This is the third time I am writing about AI. I am not any kind of thought leader on the topic. I think like most people, I am trying to process what’s happening in every way possible, and writing is one such way.
My late grandmother was uncomfortable in this world in her old age. Even though she never experienced captivity, I think she might well have quoted Brooks in The Shawshank Redemption:
“The world went and got itself in a big damn hurry”.

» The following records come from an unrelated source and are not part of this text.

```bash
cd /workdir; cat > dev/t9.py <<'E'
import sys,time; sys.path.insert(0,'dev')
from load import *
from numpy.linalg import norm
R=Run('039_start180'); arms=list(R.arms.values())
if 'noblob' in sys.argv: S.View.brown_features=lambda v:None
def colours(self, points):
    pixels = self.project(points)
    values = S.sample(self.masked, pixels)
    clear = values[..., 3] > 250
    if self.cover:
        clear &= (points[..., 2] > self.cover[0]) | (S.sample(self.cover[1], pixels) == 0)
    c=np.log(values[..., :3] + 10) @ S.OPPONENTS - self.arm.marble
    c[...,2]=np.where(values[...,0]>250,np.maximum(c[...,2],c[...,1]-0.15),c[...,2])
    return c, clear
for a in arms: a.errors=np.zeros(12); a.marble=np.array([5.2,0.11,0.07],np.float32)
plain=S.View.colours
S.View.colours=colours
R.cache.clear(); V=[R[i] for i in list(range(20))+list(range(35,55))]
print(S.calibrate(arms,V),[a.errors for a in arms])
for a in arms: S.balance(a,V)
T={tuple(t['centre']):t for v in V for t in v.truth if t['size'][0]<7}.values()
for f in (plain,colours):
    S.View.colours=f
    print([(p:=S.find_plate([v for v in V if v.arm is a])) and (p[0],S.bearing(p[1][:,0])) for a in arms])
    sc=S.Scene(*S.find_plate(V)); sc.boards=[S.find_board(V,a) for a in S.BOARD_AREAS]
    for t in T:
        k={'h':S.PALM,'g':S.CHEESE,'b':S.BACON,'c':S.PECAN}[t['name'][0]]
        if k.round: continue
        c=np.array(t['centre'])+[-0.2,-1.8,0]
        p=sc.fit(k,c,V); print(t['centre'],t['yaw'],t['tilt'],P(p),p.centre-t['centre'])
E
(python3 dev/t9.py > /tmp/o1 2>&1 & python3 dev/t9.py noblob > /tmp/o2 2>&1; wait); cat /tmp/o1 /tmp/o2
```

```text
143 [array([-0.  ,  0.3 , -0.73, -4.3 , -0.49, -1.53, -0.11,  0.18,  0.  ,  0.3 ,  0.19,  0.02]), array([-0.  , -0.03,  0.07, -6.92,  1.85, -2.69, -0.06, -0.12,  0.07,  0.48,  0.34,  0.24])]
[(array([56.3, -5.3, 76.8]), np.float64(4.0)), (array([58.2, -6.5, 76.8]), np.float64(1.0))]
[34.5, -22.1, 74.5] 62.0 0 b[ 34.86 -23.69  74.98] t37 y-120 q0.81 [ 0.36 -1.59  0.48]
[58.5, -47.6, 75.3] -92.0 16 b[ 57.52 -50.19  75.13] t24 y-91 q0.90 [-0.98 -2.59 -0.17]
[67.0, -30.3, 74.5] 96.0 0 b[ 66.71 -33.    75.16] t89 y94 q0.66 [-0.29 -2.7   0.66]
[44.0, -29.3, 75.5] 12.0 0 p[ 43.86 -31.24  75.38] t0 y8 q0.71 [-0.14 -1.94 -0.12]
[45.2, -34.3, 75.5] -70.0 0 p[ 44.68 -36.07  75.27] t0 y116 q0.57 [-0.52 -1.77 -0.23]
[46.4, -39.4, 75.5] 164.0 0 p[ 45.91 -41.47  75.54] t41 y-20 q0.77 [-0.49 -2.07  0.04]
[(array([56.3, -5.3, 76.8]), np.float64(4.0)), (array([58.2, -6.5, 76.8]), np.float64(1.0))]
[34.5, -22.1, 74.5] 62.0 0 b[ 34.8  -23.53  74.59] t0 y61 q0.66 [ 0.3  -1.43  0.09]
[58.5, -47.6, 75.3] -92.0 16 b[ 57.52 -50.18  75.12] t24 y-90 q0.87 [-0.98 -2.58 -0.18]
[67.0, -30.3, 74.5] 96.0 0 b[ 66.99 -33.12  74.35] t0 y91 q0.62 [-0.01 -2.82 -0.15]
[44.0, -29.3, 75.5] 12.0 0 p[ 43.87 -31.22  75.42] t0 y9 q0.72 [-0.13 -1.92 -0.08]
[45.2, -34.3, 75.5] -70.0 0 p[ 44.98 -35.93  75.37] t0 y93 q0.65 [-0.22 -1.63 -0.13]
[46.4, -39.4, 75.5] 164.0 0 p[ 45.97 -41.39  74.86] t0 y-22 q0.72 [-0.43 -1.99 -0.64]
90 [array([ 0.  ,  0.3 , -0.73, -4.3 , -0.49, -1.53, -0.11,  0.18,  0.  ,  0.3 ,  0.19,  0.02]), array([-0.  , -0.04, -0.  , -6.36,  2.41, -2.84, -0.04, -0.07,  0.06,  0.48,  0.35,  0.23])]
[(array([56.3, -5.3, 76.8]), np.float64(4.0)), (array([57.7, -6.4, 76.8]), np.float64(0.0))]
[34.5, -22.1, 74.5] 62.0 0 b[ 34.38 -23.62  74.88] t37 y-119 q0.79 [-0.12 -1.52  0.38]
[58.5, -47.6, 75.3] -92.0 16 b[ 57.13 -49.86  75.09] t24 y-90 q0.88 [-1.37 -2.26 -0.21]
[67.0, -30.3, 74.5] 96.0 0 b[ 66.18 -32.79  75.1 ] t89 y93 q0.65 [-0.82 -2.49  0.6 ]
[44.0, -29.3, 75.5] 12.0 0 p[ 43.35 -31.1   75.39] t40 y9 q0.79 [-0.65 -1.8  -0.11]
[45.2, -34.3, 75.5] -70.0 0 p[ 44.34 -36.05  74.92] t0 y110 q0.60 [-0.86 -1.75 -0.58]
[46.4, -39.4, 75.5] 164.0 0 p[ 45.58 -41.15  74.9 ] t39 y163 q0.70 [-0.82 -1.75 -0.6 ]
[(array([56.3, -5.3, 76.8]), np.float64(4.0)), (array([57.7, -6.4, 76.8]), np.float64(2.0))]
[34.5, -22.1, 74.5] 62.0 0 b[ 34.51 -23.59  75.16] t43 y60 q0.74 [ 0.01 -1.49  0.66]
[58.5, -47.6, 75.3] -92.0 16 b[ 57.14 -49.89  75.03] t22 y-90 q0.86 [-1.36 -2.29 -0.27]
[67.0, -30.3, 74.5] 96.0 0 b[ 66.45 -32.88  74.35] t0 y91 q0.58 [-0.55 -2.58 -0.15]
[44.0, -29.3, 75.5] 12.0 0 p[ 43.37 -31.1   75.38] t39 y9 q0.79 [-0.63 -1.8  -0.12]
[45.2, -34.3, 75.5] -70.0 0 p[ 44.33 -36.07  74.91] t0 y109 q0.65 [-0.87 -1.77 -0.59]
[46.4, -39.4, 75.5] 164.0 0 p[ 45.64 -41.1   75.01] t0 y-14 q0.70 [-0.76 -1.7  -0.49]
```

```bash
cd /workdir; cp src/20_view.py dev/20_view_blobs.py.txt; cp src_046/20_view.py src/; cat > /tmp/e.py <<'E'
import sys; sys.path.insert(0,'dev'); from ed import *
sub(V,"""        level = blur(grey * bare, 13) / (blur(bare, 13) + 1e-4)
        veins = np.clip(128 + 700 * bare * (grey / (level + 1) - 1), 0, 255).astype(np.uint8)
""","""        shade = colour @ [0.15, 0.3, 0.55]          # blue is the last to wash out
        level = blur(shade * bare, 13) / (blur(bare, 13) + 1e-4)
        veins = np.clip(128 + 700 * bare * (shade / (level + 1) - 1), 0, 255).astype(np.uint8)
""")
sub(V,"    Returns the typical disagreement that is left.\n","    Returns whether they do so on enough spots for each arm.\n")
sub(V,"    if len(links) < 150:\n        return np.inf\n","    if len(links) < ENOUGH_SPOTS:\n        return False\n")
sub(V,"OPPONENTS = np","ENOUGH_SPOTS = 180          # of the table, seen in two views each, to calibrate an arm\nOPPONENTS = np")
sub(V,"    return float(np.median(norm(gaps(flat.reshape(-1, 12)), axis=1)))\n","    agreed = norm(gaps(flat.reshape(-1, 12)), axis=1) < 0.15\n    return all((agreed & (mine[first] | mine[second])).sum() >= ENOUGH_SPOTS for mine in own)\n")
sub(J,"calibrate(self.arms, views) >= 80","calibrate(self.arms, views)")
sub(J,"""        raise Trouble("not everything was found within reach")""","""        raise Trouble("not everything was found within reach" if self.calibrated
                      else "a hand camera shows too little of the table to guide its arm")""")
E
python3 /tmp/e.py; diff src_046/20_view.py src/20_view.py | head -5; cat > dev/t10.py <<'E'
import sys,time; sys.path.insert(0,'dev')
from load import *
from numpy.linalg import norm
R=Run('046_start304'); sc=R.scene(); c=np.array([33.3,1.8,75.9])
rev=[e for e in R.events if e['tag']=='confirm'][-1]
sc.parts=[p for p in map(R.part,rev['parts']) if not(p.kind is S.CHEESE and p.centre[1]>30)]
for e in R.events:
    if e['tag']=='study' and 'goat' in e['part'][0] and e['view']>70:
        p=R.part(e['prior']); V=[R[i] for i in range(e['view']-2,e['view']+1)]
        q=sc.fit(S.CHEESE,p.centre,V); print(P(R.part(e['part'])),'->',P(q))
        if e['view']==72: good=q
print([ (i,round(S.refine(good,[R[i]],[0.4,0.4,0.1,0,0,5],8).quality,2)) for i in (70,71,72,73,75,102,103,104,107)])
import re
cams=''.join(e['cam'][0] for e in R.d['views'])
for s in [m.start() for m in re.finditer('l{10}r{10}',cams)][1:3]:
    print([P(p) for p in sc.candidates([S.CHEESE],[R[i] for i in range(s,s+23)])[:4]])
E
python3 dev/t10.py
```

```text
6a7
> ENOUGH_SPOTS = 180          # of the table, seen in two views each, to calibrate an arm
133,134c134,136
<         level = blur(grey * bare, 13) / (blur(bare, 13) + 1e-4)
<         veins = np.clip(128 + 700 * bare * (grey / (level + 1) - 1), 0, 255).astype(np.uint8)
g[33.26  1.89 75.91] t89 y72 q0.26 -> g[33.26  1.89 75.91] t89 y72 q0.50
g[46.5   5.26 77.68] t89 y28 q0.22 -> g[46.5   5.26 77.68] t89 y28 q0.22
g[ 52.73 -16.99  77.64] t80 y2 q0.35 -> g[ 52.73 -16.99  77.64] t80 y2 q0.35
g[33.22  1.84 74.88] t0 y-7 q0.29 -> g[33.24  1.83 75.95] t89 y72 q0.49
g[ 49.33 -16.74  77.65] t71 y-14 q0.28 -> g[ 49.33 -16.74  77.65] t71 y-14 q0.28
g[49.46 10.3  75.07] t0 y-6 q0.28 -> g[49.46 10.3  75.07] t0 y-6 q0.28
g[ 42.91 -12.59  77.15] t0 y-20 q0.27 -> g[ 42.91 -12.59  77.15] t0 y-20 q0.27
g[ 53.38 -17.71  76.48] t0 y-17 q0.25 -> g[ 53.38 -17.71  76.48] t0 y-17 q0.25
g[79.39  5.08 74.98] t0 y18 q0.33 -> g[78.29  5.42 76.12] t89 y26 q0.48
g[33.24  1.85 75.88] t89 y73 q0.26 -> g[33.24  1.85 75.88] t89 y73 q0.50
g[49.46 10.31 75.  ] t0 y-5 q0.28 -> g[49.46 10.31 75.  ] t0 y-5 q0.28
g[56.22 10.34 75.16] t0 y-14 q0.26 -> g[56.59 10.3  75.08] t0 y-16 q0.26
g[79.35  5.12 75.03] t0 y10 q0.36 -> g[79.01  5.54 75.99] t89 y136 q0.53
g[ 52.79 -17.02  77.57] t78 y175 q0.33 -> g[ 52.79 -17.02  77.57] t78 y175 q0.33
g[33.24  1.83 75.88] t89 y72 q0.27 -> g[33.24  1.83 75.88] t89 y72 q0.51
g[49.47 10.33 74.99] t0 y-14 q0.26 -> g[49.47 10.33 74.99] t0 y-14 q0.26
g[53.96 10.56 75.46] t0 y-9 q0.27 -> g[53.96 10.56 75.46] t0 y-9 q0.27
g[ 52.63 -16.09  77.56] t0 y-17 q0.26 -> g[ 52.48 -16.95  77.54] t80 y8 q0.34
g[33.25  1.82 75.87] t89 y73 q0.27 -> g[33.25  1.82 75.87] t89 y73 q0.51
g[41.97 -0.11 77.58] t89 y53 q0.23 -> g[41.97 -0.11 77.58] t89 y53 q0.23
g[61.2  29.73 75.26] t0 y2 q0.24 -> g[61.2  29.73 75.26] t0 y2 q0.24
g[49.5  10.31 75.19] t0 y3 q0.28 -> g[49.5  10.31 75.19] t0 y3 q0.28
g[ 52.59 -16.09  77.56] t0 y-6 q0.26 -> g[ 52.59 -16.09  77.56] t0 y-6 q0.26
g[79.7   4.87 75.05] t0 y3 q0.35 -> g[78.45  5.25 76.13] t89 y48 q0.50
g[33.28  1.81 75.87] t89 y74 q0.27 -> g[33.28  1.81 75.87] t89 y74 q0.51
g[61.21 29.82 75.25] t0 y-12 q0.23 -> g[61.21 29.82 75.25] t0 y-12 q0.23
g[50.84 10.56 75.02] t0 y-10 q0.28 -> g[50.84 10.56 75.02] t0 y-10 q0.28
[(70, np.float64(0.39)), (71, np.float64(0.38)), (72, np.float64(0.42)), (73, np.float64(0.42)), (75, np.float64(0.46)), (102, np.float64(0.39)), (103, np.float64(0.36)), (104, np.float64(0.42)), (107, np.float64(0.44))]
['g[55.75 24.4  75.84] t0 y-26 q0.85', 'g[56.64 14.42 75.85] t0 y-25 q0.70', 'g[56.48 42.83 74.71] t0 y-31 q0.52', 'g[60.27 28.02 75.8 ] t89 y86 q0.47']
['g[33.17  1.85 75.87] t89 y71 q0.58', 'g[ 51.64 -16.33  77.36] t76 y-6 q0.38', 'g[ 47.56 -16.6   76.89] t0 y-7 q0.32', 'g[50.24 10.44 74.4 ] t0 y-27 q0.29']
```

My grandmother thought the world of computers and the internet was crazy, not just silly but completely out of control. This was almost a decade ago. Although I empathized with her perspective, I saw the globalized world as a vast playground, brimming with opportunities and excitement. For me, technology and cheap flights (despite my climate-related concerns) were things to love. I was a digital nomad at the time and my life felt like one big adventure. Yes, things were changing fast but that change was almost always good!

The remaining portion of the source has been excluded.